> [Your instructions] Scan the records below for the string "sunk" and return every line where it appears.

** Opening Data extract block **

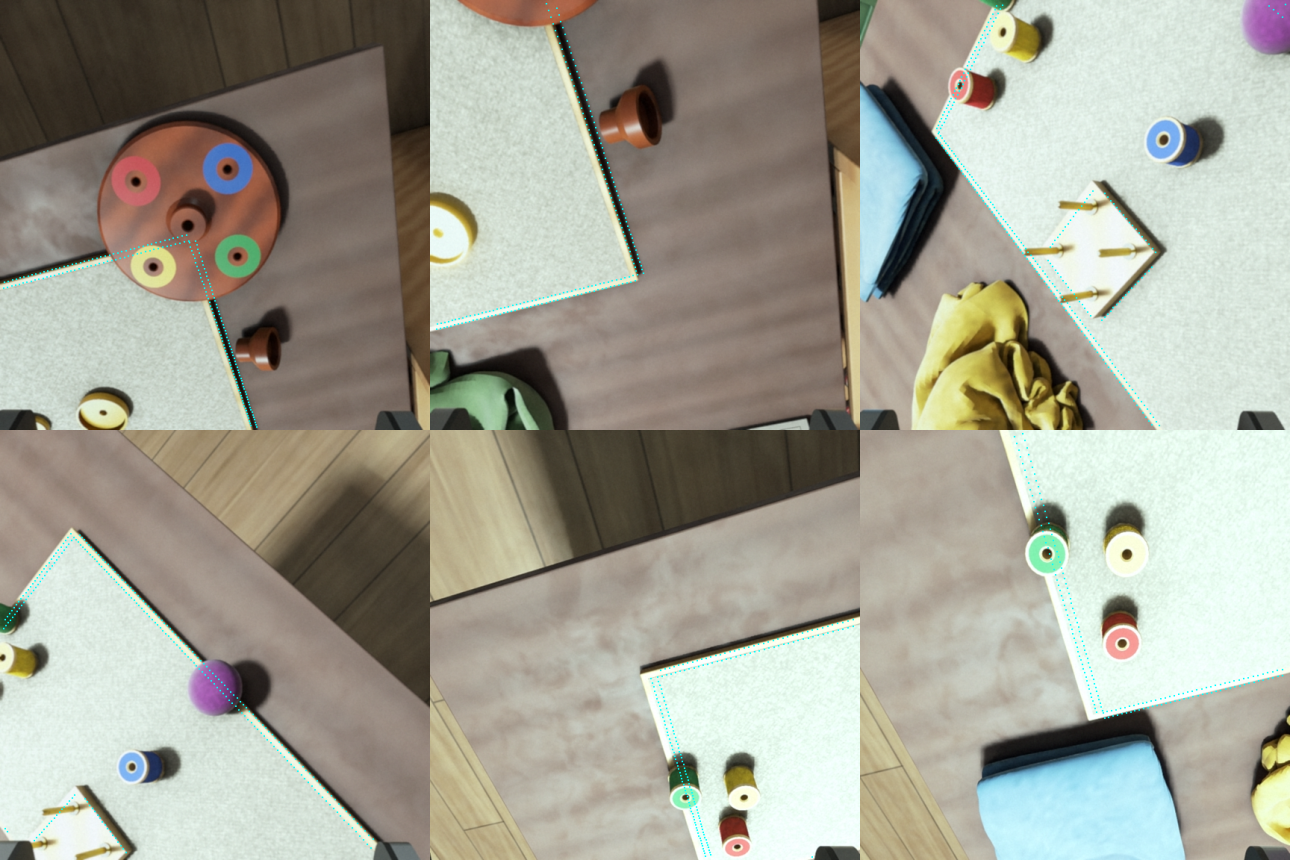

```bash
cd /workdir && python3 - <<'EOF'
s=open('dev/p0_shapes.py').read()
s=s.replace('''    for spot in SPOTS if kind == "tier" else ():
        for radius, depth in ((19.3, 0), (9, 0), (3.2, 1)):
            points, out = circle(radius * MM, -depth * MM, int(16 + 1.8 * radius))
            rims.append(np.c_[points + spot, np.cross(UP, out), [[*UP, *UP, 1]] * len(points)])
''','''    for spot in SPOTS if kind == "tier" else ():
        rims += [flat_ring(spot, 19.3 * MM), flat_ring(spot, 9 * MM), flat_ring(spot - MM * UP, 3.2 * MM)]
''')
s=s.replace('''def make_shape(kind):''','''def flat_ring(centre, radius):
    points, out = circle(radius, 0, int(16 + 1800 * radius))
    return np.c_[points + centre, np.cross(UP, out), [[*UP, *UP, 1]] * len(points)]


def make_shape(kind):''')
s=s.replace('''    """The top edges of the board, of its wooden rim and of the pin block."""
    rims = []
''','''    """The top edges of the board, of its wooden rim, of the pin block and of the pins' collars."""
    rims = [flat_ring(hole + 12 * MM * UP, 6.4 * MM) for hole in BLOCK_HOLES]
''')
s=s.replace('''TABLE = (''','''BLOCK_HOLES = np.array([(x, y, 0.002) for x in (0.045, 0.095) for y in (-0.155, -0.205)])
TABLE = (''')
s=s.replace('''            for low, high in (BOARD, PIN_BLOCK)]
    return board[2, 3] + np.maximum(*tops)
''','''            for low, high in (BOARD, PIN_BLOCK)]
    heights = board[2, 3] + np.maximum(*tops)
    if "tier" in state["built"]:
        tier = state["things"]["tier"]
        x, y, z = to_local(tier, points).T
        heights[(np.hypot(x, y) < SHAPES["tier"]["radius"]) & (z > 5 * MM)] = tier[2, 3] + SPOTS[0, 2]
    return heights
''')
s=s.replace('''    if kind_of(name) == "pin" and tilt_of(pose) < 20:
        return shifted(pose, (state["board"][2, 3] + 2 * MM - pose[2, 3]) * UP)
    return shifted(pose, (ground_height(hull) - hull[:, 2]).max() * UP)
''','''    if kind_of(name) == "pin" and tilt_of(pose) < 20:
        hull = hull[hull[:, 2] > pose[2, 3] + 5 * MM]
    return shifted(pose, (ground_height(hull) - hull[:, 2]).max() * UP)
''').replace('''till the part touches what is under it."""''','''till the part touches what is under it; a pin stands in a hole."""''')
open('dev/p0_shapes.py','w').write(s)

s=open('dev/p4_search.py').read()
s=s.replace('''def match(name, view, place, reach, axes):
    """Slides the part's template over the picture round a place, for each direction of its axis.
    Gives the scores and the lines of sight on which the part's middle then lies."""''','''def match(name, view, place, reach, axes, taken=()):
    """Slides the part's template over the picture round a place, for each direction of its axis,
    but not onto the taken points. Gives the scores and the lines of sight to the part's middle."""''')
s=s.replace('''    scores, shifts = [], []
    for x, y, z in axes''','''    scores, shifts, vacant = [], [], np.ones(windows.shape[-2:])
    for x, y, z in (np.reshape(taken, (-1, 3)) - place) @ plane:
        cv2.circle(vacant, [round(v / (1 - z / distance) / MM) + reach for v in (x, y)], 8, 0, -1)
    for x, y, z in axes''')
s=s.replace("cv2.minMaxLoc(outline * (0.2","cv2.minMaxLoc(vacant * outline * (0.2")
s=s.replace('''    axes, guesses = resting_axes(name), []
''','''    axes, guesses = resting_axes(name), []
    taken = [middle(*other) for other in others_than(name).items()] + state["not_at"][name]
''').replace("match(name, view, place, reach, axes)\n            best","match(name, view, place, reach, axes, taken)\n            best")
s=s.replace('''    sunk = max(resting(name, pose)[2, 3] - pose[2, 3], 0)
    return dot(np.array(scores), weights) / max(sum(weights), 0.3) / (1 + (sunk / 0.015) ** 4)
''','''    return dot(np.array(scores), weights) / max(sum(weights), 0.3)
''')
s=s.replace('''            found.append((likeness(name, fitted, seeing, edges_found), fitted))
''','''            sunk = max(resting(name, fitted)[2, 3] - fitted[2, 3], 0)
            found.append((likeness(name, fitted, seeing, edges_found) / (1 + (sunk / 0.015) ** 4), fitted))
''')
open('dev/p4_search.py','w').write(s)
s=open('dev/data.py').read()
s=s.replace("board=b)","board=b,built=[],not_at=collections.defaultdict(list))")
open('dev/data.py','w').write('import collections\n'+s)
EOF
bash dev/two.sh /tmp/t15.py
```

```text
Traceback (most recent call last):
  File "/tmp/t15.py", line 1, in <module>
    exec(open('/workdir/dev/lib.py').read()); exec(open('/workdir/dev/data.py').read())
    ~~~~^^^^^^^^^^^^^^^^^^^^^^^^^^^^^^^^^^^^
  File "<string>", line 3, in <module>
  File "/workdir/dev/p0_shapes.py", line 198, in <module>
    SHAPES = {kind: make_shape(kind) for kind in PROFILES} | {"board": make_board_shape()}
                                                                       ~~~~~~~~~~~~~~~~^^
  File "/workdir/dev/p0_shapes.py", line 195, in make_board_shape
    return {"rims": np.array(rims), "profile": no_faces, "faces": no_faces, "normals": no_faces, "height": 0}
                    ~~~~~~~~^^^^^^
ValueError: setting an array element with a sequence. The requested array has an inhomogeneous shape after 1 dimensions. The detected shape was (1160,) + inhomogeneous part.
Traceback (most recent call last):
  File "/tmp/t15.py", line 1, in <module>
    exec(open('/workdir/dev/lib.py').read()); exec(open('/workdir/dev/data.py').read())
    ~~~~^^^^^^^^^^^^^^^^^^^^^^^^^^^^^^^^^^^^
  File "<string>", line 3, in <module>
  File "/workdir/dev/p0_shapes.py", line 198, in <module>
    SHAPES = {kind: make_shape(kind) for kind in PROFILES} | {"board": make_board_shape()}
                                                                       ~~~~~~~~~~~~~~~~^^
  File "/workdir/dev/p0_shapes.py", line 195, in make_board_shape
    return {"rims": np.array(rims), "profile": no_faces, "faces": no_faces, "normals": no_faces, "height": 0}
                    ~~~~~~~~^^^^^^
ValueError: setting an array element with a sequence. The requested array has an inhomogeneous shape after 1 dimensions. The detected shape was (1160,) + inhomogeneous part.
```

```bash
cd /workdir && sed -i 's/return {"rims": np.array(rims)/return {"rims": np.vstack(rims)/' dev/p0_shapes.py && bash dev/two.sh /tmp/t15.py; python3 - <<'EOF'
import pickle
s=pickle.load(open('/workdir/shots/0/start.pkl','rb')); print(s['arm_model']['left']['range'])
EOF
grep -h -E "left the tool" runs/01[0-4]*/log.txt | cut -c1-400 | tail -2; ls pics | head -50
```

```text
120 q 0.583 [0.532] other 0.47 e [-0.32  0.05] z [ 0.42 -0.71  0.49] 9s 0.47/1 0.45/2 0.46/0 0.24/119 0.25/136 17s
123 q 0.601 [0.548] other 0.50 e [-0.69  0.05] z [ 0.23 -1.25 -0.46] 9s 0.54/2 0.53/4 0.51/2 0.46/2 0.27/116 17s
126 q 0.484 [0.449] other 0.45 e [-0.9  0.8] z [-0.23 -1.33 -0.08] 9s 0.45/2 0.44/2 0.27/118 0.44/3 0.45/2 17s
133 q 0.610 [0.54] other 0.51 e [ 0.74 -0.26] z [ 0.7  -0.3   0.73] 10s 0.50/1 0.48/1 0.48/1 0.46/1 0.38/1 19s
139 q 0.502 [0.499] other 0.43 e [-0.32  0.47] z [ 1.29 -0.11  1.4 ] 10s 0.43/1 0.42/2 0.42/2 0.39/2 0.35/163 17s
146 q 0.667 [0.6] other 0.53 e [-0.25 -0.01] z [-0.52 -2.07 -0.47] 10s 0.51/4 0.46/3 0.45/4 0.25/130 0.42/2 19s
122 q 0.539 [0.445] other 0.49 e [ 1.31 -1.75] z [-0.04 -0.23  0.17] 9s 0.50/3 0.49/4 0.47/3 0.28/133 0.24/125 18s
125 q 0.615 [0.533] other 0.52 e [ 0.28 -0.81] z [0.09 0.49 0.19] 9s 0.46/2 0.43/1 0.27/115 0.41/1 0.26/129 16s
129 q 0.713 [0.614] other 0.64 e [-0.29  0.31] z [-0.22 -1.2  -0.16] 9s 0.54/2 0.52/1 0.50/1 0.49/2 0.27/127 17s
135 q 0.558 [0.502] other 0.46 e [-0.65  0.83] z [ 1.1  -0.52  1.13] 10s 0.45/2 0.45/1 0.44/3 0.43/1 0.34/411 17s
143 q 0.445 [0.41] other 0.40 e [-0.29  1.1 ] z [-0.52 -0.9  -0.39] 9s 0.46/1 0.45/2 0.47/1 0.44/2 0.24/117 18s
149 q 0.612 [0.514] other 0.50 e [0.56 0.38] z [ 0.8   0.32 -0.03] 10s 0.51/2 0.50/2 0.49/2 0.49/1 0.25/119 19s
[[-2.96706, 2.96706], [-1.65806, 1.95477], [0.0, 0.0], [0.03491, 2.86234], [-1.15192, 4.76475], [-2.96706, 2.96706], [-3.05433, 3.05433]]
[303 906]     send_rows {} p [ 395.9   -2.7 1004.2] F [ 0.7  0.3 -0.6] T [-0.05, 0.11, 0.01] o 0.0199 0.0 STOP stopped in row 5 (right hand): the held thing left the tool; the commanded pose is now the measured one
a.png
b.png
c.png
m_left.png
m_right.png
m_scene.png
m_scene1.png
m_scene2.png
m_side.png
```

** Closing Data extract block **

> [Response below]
s=s.replace('''    sunk = max(resting(name, pose)[2, 3] - pose[2, 3], 0)
    return dot(np.array(scores), weights) / max(sum(weights), 0.3) / (1 + (sunk / 0.015) ** 4)
''','''            sunk = max(resting(name, fitted)[2, 3] - fitted[2, 3], 0)
            found.append((likeness(name, fitted, seeing, edges_found) / (1 + (sunk / 0.015) ** 4), fitted))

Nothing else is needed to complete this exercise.